Revision as of 15:23, 30 November 2017 by Eric Fried (talk | contribs) (Bugs reference)

Launchpad bugs and StoryBoard stories are used to track known issues and defects in OpenStack software.

This content has been moved to https://docs.openstack.org/project-team-guide/bugs.html

Bugs lifecycle

Bugs go through multiple stages before final resolution.

Reporting

When you find a bug, you should file it against the proper OpenStack project using the corresponding link:

Make sure there is no bug already filed for the same issue, then enter the details of your report.
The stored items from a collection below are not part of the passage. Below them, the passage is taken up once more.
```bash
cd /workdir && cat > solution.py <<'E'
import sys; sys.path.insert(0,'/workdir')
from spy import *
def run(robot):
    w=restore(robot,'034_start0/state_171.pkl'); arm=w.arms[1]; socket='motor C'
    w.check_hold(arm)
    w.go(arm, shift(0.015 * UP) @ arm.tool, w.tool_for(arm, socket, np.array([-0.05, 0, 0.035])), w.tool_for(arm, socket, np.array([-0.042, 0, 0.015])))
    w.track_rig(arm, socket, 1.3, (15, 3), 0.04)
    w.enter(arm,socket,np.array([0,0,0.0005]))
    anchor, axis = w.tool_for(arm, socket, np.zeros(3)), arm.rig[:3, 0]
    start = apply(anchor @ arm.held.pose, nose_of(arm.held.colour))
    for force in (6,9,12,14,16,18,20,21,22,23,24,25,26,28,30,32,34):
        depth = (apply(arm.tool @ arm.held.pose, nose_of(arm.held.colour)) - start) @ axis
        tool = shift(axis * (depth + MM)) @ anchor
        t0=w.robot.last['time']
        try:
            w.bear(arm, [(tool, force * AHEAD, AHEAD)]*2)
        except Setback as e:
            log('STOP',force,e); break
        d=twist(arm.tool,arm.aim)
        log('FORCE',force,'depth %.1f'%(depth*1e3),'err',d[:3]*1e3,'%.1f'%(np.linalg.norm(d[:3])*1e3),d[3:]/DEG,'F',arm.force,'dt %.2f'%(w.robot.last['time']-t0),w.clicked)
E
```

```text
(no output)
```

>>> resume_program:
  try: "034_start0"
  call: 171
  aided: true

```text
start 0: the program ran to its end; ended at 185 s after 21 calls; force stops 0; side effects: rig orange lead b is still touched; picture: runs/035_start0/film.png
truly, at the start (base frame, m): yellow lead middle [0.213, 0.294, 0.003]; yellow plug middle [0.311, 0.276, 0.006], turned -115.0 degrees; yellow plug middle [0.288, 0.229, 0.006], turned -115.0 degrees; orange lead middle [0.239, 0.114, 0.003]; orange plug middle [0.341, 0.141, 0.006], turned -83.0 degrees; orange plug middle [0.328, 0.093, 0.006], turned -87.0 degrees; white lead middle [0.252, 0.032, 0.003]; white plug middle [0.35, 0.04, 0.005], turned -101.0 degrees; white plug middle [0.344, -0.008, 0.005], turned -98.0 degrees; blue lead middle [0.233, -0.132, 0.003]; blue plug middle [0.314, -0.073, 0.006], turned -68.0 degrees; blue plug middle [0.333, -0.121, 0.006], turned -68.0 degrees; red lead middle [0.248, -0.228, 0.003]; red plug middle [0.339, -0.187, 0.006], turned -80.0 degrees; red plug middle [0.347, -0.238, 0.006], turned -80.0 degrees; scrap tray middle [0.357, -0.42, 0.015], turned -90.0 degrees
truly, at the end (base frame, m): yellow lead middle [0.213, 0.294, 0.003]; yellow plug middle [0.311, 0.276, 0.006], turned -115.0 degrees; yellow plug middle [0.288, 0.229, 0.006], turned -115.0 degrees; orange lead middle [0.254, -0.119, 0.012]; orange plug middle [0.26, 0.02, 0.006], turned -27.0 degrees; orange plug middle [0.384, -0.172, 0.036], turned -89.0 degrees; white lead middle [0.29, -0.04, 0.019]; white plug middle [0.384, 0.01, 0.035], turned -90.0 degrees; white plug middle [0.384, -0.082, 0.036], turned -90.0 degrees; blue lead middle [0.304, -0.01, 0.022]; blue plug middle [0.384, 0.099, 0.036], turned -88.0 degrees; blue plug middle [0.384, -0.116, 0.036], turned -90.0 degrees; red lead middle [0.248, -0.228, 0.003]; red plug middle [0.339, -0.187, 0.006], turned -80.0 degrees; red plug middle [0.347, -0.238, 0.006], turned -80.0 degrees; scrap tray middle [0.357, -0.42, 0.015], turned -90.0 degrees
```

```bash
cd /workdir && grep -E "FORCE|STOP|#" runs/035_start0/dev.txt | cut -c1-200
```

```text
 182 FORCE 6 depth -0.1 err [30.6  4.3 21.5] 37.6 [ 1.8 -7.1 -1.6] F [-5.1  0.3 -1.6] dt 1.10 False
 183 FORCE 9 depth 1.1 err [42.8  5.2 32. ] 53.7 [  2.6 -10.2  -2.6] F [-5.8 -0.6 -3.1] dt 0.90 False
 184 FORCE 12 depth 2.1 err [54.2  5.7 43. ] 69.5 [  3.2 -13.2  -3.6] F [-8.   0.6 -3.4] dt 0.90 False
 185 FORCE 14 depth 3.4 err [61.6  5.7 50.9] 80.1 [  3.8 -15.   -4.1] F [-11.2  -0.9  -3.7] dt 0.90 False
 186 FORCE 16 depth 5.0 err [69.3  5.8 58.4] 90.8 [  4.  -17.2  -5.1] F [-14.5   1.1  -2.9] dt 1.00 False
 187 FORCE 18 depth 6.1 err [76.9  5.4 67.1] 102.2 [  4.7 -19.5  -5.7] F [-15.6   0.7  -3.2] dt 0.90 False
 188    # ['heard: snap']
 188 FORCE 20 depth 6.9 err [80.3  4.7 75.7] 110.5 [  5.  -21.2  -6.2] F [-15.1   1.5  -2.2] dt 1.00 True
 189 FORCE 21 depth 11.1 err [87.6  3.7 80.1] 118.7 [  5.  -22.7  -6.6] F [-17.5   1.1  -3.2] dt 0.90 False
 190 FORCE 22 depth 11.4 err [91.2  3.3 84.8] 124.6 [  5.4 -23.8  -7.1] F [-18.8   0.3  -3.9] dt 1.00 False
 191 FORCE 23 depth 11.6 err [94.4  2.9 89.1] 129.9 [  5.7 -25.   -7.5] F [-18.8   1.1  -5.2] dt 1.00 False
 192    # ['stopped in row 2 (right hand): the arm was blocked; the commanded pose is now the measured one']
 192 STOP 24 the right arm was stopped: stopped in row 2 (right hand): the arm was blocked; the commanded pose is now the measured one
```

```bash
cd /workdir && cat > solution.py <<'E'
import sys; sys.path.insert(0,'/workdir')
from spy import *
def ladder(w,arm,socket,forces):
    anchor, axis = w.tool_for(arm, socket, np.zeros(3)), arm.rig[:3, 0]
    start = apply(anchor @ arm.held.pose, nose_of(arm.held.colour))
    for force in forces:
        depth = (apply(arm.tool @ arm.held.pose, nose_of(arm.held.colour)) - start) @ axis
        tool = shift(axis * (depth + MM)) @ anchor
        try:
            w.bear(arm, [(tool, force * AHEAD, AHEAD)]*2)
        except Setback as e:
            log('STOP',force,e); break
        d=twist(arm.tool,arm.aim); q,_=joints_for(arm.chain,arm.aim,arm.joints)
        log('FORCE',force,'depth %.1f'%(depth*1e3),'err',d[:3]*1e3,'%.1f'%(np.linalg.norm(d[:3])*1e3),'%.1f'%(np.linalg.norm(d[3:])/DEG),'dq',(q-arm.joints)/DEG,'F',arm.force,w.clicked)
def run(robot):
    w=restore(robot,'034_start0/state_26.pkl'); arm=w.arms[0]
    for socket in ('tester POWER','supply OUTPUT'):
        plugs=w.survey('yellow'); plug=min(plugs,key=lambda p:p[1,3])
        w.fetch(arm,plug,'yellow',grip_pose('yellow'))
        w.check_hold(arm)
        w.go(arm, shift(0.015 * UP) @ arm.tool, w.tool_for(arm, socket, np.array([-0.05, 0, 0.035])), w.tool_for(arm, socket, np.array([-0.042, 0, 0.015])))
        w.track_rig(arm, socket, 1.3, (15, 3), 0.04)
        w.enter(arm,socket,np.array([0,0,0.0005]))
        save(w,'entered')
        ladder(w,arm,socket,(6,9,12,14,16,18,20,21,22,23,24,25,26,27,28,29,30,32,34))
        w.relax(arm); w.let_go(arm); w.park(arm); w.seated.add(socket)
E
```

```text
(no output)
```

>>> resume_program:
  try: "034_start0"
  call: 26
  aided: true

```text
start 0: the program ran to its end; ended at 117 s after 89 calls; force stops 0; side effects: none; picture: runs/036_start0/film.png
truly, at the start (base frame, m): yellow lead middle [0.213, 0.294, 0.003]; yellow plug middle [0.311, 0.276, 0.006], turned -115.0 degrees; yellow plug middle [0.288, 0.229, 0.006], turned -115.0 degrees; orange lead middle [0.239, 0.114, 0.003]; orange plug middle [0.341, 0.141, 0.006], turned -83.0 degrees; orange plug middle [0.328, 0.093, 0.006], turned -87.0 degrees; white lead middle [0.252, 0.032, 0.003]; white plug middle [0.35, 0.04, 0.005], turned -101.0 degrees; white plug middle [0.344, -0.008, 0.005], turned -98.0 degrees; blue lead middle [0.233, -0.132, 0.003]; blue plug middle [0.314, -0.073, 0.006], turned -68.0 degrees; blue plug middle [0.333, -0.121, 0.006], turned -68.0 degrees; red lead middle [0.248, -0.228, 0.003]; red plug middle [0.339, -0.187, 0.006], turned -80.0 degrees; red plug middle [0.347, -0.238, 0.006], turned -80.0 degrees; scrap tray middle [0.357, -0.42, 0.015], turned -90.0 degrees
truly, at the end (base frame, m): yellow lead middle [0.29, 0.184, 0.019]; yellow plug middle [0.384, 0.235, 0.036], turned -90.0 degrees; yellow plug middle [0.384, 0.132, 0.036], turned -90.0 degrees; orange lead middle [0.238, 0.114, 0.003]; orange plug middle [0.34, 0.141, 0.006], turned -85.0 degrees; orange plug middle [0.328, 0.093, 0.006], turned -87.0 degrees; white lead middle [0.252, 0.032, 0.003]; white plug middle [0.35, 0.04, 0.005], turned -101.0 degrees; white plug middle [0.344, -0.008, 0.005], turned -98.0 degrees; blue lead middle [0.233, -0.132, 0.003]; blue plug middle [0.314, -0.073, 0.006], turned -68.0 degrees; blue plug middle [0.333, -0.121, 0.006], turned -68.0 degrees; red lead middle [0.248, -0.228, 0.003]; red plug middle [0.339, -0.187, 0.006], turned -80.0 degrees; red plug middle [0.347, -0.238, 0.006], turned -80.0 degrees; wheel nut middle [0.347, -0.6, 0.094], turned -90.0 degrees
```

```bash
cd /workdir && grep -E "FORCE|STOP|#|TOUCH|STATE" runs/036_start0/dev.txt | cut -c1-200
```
It should at least include:

  • The release, or milestone, or commitid corresponding to the software that you are running

When this is done, the bug is created with:

  • Status: New

Confirming & prioritizing

This stage is about checking that a bug is real and assessing its impact. If you are lacking information to properly reproduce or assess the importance of the bug, you should ask the original reporter for more information and set the bug to:

  • Status: Incomplete

Once you have reproduced the issue (or are 100% confident that this is indeed a valid bug), you should set:

  • Status: Confirmed

If you're a core developer or a member of the project bug supervision team, you should also prioritize the bug:

  • Importance: <Bug impact> (see above)

Debugging (optional)

This optional stage is about determining how to fix the bug and posting the solution in the comments. Sometimes the implementation of the fix will be straightforward and you would jump directly to bugfixing, but in some other cases, you would just post your complete debugging analysis and give someone else the opportunity of fixing the bug. Then you should ask a core developer or bug supervisor to set:

  • Status: Triaged

Bugfixing

At this stage, a developer will work on a fix. During that time, in order to avoid duplicating the work, he should set:

  • Status: In progress
  • Assignee: <yourself>

When the fix is ready, he will propose the change and get it reviewed.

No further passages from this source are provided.